The story of India’s first world cup victory makes for a thrilling watch

STORY: Captain Kapil Dev led a team from India, seen as underdogs, to bring home the country’s first-ever World Cup title in the year 1983. Kabir Khan’s ‘83’ encapsulates the journey of this team that taught a nation to believe and to pin its hopes on its cricket players’ by returning home as a set of uniquely gifted world champions.

REVIEW: First few minutes into the film, Kabir Khan uses an intelligently crafted passport sequence to introduce the audience to characters in the film. He also uses dialogue and light conversations to let you in on a fact – Indians didn’t trust India to bring home the World Cup. That’s when you realise this film is not about winning on a world stage, it’s about earning respect.

At every stage in the film, Kabir has juxtaposed real images with the reel ones – making one sit up and take note of the fact that he has heavily invested in research and the recreation (the scenes look as good as the real incidents on the field) of defining moments in Team India’s 1983 World Cup journey. You realise that the film was not all drama or all sport – it made a clear attempt to amalgamate both. And to a large degree, it succeeds in doing so.

India’s love for cricket has a lot to do with the way the team of 1983 went on to knock the wind out of the West Indies, a nearly-unbeatable cricket team of the period, during the World Cup Finals that year. At one point during the tournament, the level of expectation from Team India was low enough for a broadcaster to easily choose a match between giants, West Indies and Australia over a match between India and Zimbabwe. The latter was the match where Indian skipper Kapil Dev created history with the Mongoose bat, and it’s that legendary innings that had not been recorded on camera.

If you’re paying to watch this film, that sequence alone will make the trip paisa vasool. Kapil Dev’s innings not only saved the day for India, but they earned the team a spot at the table and a large amount of respect which it had been lacking from every corner until then – the cricket control board back home, Indians living in India and abroad, from the international and domestic press and also from those who had already made a mark in the game. The fact that no one took the captain’s intention to win the world cup seriously plays out at different points in the film which reiterates what drove the team eventually to put its best foot forward.

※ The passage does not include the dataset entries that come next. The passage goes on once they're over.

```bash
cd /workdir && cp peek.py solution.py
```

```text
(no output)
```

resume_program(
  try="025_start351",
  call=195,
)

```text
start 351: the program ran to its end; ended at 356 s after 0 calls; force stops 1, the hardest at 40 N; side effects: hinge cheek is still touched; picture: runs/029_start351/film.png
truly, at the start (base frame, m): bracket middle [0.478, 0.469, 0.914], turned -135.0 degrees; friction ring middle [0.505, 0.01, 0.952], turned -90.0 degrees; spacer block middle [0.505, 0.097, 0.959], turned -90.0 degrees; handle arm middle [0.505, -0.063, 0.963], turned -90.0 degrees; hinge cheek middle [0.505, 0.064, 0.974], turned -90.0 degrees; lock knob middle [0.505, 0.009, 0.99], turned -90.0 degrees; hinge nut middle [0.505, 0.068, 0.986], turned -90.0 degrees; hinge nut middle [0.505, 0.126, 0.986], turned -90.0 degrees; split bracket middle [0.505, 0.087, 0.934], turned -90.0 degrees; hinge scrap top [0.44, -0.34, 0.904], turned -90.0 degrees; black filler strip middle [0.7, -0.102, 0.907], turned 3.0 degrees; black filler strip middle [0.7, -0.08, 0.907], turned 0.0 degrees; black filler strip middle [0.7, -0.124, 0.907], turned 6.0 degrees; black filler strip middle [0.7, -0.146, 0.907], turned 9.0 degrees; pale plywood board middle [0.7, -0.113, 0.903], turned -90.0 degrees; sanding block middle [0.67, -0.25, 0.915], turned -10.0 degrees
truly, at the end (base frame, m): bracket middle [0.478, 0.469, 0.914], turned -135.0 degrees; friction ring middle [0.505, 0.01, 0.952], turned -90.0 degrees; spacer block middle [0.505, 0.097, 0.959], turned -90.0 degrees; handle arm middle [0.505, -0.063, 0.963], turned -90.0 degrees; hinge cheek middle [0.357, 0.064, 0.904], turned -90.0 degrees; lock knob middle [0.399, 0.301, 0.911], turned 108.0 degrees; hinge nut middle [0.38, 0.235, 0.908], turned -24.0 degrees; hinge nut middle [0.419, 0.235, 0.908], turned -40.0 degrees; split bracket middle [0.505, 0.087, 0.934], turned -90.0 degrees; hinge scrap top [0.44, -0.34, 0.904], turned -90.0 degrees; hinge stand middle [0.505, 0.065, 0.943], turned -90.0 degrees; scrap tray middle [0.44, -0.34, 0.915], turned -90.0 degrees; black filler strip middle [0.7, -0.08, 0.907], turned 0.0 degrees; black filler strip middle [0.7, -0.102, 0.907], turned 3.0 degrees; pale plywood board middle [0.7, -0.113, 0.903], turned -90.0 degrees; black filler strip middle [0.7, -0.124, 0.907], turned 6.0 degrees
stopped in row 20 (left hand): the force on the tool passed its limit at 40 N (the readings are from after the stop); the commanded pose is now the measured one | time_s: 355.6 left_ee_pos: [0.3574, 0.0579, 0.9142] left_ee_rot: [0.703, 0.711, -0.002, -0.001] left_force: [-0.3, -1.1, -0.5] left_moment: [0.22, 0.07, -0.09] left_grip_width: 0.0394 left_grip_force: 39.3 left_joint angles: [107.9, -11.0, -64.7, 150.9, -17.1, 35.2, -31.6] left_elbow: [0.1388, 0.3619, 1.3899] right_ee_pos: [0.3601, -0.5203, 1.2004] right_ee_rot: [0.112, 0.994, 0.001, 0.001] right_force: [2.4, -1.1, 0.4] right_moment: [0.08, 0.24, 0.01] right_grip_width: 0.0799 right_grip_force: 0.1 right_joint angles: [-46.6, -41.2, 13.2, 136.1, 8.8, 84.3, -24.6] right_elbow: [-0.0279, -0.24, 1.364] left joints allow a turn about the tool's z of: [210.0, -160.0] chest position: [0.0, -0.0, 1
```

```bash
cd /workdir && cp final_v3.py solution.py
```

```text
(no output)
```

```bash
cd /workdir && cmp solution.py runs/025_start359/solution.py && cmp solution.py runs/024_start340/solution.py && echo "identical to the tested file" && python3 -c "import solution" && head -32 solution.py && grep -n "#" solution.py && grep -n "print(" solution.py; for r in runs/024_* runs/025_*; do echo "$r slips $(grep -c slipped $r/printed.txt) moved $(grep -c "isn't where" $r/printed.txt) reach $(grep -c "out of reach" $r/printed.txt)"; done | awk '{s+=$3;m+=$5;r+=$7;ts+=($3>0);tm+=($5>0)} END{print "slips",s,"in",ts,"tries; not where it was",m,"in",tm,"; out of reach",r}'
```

Little joys, sorrows, glorious wins, painful defeats, internal upheavals that each player experienced, their individual journeys, and the journey of becoming a team that could trust itself to defeat the mightiest men in the gentleman’s game, is what Kabir Khan’s dramatic ‘83’ is all about.

When you hear Ranveer Singh nailing Kapil Dev’s unmissable style of talking, perfectly recreating his Natraj shot on the ground, his bowling action and his body language, you know you’re in the thick of a sports drama revolving around cricket. But when you hear him talk about why he thinks, believes and feels the way he does for the sport, you hear a man telling you what makes him a distinguished name in the game. We’ve all seen the iconic picture of Kapil Dev holding up the world cup; the film delves into why we tend to feel emotionally charged each time we see it.

At the surface, ‘83’ is about an underdog team’s win. As you go deeper, with each actor effortlessly presenting himself as an iconic cricketer from the 1983 team, you tend to feel that this picture has been crafted with a skillfully written narrative, supported by nuanced and internalised performances, and each department lending its technical brilliance to it. While Ranveer does play the captain’s innings here, Saqib Saleem, Tahir Raj Bhasin, Ammy Virk, Hardy Sandhu, Jatin Sarna are among those who add sheen to this film.

Yes, it does play on the nationalism rhetoric, way more than was required. The film’s own spirit would have driven home the point that the rhetoric scenes were trying to make. ‘83’ had scope for some good music which could have added better tempo to the narrative. But that said, with this, Kabir Khan does set a high benchmark for himself, once again.